Ari Levy of Lakeview Investment Group
Favorite short: IOC interoil company is a fraud. They've somehow gained an enterprise value of $3 billion through an incredible marketing effort, despite having basically nothing of value. They own land in Papua New Guinea that probably does not produce meaningful oil or gas. They routinely lie to investors about those assets. 6 companies have explored and given up on the exact same land.
This is a good short in theory, but the short interest is 23%. That's a recipe for a short squeeze.
Steven Romick of First Pacific Advisors
Real GDP growth has been collapsing for 40 years. It was 5.5% in the 1940s, 3.5% in the 80s, and now it's 2%, and to get the shrinking growth, we're having to use more and more debt.
Favorite Pick: Renault - cyclical exposure to unpopular Europe, but 50% of sales outside of western europe. Buy Renault and sell Nissan and Volvo against it and you're getting a free stub. Renault could sell off its assets and buy back all its stock and you'd be getting the core operating business for free.

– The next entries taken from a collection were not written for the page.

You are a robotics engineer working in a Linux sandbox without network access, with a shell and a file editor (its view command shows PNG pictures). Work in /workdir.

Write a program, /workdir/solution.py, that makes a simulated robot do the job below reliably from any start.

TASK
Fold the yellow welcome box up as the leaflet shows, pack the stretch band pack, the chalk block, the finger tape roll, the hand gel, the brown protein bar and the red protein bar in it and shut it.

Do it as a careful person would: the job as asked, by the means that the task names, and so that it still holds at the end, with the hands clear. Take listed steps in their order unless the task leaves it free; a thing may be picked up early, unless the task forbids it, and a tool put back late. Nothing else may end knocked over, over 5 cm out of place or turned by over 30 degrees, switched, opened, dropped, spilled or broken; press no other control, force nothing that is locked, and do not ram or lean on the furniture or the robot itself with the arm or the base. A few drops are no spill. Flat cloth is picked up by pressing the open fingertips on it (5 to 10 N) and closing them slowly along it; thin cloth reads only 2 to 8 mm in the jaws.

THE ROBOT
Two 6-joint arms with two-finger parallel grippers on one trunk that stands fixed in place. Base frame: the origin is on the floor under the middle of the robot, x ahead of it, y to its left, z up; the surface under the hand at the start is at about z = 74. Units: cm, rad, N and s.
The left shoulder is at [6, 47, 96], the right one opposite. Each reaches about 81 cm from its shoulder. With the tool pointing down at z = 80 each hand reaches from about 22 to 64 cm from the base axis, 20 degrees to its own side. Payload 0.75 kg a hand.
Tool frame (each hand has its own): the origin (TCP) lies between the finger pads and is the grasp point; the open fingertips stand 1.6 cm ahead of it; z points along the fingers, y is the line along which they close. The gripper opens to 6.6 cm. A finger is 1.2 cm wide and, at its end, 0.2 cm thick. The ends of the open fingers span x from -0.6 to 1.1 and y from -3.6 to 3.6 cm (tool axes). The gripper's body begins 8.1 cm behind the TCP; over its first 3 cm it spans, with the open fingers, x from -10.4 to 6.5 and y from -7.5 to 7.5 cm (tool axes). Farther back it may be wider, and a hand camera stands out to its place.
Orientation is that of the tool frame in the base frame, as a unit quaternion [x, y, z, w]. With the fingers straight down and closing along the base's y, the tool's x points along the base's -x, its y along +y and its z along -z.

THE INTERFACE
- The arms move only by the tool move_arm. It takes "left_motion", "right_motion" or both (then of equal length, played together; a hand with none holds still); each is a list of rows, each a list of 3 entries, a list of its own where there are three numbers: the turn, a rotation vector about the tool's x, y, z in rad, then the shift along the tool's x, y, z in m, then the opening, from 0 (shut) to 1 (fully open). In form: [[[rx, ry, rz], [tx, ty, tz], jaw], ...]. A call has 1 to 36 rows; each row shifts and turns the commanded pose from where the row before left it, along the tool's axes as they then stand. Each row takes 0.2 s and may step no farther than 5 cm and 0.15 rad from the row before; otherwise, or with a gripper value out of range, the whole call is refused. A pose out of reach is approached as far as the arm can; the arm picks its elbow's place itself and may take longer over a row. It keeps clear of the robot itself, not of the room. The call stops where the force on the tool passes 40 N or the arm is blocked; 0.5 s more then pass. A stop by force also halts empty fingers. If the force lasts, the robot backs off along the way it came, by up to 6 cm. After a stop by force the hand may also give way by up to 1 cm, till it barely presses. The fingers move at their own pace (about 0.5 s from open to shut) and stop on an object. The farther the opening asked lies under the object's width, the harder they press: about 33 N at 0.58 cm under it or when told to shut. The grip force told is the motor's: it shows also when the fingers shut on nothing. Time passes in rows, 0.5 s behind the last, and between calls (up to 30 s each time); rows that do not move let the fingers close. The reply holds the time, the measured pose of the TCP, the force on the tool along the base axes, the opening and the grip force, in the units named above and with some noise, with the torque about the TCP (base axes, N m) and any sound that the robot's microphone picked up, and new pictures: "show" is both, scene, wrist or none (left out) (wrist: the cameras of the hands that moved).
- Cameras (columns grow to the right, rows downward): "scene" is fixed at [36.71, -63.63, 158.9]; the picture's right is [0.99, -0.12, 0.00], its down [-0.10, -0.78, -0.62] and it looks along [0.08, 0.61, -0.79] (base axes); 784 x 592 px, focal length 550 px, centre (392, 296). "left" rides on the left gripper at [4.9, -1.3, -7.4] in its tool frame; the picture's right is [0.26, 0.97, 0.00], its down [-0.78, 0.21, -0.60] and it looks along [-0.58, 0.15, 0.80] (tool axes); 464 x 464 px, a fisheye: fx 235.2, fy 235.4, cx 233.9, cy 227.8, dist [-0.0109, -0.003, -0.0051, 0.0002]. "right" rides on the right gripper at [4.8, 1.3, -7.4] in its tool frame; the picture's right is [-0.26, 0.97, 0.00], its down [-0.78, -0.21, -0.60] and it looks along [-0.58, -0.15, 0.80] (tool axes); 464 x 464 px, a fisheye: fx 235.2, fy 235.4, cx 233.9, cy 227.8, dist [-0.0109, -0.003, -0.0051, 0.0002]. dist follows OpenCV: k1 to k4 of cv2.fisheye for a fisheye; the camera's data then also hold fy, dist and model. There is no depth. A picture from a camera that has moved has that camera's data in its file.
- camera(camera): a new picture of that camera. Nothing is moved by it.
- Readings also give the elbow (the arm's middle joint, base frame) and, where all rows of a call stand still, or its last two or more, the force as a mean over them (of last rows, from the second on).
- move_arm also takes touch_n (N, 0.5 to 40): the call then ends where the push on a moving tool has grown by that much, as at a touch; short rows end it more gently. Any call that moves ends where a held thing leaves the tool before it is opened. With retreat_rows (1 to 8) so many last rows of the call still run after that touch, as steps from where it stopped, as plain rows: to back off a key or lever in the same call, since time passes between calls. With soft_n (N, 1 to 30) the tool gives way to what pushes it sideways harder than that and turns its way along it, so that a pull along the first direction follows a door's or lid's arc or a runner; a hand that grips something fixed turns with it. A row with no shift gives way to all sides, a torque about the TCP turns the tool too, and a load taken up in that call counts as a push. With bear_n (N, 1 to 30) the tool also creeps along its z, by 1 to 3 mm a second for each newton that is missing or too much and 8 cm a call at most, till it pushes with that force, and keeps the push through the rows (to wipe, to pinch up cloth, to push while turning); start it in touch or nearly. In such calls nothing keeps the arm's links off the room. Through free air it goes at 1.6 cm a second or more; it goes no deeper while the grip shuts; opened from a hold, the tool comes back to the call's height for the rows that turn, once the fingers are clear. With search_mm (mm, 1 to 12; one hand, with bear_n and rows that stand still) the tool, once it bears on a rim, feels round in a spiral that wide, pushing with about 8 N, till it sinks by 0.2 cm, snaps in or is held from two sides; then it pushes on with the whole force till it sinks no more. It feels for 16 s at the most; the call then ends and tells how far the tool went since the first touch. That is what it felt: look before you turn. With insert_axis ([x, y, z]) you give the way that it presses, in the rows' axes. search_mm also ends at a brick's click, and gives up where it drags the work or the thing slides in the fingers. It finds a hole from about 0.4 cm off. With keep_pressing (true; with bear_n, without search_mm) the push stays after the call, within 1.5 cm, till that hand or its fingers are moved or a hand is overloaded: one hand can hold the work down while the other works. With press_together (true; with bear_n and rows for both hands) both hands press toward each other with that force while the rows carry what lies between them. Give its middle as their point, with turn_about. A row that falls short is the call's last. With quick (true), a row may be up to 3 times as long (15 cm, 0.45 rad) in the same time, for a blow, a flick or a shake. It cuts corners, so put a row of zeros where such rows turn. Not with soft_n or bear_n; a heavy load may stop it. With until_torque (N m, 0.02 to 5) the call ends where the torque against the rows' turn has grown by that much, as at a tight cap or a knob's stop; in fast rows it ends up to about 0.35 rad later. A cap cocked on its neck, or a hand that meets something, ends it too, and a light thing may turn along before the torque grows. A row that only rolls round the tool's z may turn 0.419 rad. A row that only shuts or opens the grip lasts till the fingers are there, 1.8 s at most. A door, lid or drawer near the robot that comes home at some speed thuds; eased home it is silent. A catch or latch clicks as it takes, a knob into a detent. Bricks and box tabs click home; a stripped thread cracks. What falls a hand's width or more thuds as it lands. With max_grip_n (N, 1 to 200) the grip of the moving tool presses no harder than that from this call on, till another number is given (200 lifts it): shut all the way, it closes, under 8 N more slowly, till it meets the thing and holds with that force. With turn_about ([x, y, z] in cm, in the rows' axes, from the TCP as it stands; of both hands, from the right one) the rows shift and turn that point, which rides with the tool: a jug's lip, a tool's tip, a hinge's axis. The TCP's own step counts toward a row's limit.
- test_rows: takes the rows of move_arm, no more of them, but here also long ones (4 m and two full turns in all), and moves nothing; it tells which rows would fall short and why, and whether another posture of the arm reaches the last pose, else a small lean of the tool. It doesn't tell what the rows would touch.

Alex Klabin of Senator Investment Group
Favorite pick: Rayonier. It's a big timber player in the US and also makes high end fiber products. They produce 35% of the global supply of certain fiber products; great margins. Because of growth, the company will soon have to end their REIT structure for regulatory reasons, which will likely entail spinning off the fiber business. The whole business is being priced as commodity timber with a low valuation, so spinoff should unlock value. He expected EBITDA will go up 50% over 2 years. Sees 30-60% stock upside over that time period.
Steve Mandel of Lone Pine Capital
Favorite Pick: Verisign (VRSN). Registry operator. Gets paid $8 per domain name. 6% annual growth in domain names. They sign a contract with ICANN that gets confirmed by the department of commerce that dictates the prices they can charge. Likely to continue being able to hike prices by 40% every 6 years. Trading cheap given the certainty of cash flows.
Sam Zell, Real Estate Mogul
Must be a contrarian, and the confidence to do that comes from finding deep value with bottom up analysis.
Current macro environment is terrible and uncertain. Doesn't see value in equities or real estate.
Volatility is underpriced. Bet on black swan events.
Kelly Cardwell of Central Square Management
Favorite Pick: NXST - broadcaster pure play. Being unfairly lumped together with newspapers. They're a major content creator with good asset allocation. They've cleaned up their balance sheet in the last 2 years and are prepared to make accretive acquisitions.
Jim Grant author of Grant's Interest Rate Observer
Interest rates are cyclical, and despite the 31 year bull market, it won't last forever.
Favorite Picks: Buy gold. It's a moratorium on the market's faith in central bankers and fiat money. Buy Metlife insurance equity. Smart management (hedged against the falling interest rate yields), trading below tangible book value, powerful brand, diversified sales.